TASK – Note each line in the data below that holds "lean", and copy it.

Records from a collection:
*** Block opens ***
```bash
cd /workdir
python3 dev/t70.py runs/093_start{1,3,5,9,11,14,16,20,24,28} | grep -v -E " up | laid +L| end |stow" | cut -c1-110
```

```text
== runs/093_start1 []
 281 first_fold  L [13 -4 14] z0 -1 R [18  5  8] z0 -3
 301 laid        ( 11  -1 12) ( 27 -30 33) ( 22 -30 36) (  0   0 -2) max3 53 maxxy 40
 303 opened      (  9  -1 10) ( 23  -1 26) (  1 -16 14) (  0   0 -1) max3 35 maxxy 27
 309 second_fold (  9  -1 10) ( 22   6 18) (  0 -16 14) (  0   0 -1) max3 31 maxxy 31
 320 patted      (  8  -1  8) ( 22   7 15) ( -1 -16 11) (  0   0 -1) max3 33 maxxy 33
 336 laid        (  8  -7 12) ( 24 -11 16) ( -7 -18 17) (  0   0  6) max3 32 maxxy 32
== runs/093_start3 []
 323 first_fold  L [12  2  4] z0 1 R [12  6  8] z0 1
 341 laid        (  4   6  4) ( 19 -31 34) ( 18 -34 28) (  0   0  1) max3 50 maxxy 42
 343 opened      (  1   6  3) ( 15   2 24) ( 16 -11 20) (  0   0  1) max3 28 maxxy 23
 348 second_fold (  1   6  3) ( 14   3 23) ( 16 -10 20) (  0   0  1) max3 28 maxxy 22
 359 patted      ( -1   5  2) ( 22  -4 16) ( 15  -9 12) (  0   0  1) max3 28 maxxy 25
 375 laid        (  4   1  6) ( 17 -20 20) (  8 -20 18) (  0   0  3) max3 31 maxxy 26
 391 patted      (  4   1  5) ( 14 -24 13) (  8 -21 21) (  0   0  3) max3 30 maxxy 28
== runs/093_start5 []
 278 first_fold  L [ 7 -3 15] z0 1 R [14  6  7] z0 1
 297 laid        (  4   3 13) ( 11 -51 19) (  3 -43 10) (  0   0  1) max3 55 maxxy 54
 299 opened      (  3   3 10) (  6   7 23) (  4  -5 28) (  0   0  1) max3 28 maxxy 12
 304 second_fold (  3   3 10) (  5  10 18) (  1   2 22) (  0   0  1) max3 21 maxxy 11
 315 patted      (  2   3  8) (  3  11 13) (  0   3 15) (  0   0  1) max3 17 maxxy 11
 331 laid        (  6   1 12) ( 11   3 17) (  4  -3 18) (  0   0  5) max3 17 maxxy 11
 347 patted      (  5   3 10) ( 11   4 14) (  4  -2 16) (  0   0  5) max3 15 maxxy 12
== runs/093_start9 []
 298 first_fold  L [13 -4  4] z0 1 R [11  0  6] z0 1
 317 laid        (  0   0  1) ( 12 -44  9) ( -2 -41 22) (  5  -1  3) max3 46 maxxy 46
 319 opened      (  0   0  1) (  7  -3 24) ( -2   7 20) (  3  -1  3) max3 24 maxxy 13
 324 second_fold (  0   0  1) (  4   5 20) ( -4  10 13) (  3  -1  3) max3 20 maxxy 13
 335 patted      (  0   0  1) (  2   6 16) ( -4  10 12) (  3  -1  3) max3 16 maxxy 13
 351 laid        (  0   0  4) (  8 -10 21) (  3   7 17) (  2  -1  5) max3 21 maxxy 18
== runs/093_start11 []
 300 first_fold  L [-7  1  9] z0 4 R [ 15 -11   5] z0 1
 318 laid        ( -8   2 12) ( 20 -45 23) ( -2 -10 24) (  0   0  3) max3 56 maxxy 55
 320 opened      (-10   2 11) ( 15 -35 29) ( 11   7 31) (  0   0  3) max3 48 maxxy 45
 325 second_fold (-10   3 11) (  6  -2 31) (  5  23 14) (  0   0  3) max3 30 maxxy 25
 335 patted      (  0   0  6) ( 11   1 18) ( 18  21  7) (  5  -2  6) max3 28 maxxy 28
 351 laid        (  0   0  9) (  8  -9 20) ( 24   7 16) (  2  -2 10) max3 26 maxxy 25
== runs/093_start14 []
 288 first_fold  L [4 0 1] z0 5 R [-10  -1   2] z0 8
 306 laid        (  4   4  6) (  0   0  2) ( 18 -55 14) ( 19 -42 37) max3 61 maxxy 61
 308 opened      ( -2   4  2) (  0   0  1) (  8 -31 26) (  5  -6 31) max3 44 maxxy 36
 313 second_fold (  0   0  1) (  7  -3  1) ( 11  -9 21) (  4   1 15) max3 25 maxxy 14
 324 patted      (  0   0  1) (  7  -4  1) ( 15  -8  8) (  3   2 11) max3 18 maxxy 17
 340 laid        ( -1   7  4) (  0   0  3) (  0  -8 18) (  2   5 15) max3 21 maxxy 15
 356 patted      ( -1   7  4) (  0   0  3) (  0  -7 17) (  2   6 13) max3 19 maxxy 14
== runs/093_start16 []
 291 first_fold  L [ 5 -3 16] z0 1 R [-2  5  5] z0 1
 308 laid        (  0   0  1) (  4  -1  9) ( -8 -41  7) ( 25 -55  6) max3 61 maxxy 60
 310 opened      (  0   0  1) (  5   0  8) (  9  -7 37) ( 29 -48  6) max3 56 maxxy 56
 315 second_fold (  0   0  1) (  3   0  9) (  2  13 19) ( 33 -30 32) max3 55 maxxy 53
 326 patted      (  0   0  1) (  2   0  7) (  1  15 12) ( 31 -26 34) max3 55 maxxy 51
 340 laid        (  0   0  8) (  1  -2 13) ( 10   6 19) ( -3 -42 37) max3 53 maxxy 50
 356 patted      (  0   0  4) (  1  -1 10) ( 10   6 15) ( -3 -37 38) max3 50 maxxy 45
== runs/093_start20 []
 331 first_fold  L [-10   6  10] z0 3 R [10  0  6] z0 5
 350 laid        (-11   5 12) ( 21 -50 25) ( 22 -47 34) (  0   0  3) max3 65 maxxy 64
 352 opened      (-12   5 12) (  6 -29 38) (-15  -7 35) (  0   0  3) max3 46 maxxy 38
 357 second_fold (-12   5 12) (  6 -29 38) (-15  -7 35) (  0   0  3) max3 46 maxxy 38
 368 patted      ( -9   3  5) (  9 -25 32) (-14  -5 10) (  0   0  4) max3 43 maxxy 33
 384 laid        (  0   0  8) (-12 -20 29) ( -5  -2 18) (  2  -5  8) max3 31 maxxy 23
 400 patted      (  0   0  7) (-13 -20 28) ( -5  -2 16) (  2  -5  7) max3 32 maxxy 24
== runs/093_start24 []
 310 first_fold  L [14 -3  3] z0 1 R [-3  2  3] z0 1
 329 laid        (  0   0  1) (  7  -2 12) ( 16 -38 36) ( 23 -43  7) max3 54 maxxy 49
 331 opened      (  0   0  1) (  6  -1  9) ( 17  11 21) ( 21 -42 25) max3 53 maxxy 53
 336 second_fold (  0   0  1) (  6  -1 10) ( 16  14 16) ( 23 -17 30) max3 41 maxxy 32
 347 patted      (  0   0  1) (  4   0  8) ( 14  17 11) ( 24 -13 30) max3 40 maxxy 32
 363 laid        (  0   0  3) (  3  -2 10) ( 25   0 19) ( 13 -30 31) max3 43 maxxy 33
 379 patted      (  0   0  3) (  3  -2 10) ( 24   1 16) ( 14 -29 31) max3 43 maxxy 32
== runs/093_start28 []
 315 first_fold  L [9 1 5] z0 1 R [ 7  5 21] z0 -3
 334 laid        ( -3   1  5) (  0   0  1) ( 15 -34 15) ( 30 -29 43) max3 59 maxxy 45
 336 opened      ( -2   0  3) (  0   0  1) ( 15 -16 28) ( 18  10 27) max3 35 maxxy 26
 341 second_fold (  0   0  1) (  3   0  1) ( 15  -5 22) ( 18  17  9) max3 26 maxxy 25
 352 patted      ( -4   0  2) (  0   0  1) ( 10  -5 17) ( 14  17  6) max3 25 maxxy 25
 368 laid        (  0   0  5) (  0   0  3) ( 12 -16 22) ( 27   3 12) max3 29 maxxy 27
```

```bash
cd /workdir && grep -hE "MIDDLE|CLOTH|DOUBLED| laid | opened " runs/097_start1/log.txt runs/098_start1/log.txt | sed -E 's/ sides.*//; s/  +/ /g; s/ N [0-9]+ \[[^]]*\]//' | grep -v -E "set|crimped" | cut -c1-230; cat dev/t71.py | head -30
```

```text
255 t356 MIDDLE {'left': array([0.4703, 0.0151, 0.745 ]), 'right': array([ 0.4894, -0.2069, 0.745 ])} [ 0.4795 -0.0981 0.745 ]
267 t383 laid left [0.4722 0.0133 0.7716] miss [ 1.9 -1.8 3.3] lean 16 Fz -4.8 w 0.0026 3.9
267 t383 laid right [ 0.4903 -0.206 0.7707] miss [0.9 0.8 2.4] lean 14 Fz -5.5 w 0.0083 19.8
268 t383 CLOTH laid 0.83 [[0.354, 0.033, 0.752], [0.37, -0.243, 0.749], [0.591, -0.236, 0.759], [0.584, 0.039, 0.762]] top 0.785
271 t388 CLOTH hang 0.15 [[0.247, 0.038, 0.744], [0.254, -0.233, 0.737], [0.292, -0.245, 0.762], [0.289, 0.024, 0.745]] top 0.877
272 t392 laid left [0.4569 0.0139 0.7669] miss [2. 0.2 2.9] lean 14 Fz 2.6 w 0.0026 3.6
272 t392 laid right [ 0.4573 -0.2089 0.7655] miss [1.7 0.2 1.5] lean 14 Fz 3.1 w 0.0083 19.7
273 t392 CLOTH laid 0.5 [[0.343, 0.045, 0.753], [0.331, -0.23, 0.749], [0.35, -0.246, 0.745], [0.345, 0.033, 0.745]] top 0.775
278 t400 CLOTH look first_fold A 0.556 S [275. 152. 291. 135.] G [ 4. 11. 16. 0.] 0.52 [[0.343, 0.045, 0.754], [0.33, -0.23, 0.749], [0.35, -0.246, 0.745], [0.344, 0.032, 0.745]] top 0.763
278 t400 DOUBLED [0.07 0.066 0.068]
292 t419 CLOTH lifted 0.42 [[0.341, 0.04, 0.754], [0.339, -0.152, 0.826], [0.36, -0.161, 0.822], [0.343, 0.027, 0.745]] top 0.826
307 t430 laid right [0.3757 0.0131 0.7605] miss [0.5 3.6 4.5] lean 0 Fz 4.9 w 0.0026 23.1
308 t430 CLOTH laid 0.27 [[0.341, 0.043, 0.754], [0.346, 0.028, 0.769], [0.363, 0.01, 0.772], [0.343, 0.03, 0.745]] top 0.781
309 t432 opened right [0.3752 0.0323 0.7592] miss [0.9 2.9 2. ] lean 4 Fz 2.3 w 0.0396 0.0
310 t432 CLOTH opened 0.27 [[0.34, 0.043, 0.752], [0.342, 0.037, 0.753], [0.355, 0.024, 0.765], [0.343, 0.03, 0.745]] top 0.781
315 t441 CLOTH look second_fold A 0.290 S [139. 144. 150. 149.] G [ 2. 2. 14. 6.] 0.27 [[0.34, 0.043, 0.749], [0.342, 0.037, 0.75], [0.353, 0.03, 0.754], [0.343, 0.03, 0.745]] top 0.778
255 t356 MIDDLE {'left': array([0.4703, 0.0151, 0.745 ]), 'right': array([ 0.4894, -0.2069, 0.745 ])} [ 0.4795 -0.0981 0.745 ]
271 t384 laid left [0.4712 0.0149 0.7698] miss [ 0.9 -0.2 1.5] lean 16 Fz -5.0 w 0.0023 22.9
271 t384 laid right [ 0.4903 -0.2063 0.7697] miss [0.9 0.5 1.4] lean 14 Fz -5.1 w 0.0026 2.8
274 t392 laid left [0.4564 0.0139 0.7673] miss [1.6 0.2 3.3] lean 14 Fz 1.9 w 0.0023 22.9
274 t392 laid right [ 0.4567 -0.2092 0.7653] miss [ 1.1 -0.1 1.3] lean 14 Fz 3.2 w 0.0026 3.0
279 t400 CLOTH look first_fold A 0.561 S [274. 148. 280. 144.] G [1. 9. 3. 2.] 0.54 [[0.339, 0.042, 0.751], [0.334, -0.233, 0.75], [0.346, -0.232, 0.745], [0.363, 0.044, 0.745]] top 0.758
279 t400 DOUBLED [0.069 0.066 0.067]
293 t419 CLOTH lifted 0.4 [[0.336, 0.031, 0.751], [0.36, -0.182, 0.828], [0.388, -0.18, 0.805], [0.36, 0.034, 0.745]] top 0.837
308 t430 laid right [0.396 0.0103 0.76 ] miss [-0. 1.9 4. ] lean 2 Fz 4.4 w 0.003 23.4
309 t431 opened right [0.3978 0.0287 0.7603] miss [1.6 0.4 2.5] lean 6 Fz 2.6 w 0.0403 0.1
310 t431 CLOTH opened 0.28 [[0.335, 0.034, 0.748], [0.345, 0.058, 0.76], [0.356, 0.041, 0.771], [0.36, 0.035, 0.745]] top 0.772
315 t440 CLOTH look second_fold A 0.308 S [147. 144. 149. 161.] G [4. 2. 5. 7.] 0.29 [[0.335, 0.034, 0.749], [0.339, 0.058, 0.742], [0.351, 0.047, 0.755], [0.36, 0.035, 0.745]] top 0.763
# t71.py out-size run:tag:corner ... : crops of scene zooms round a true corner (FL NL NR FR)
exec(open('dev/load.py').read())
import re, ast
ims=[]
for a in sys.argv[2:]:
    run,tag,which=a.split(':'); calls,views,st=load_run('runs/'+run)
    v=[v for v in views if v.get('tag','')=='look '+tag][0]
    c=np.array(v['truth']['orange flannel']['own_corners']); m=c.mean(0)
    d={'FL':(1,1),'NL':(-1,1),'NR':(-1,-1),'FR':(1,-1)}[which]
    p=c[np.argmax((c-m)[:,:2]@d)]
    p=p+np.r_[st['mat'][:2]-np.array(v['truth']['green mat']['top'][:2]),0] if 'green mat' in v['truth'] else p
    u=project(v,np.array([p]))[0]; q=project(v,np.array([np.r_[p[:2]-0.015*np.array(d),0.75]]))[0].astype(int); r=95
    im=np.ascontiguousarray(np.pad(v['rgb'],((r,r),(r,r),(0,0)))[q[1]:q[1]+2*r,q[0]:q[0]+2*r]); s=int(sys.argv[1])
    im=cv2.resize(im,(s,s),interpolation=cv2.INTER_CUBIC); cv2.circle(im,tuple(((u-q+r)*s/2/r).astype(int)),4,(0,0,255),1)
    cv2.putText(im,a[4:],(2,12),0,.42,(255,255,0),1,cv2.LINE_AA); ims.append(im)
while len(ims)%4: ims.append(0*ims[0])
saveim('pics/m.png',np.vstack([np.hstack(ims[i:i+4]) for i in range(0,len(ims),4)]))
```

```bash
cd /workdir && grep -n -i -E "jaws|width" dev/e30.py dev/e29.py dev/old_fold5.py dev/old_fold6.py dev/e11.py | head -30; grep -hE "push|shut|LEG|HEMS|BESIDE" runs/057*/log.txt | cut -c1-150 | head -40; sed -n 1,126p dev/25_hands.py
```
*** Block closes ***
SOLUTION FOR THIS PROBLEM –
267 t383 laid left [0.4722 0.0133 0.7716] miss [ 1.9 -1.8 3.3] lean 16 Fz -4.8 w 0.0026 3.9
267 t383 laid right [ 0.4903 -0.206 0.7707] miss [0.9 0.8 2.4] lean 14 Fz -5.5 w 0.0083 19.8
272 t392 laid left [0.4569 0.0139 0.7669] miss [2. 0.2 2.9] lean 14 Fz 2.6 w 0.0026 3.6
272 t392 laid right [ 0.4573 -0.2089 0.7655] miss [1.7 0.2 1.5] lean 14 Fz 3.1 w 0.0083 19.7
307 t430 laid right [0.3757 0.0131 0.7605] miss [0.5 3.6 4.5] lean 0 Fz 4.9 w 0.0026 23.1
309 t432 opened right [0.3752 0.0323 0.7592] miss [0.9 2.9 2. ] lean 4 Fz 2.3 w 0.0396 0.0
271 t384 laid left [0.4712 0.0149 0.7698] miss [ 0.9 -0.2 1.5] lean 16 Fz -5.0 w 0.0023 22.9
271 t384 laid right [ 0.4903 -0.2063 0.7697] miss [0.9 0.5 1.4] lean 14 Fz -5.1 w 0.0026 2.8
274 t392 laid left [0.4564 0.0139 0.7673] miss [1.6 0.2 3.3] lean 14 Fz 1.9 w 0.0023 22.9
274 t392 laid right [ 0.4567 -0.2092 0.7653] miss [ 1.1 -0.1 1.3] lean 14 Fz 3.2 w 0.0026 3.0
308 t430 laid right [0.396 0.0103 0.76 ] miss [-0. 1.9 4. ] lean 2 Fz 4.4 w 0.003 23.4
309 t431 opened right [0.3978 0.0287 0.7603] miss [1.6 0.4 2.5] lean 6 Fz 2.6 w 0.0403 0.1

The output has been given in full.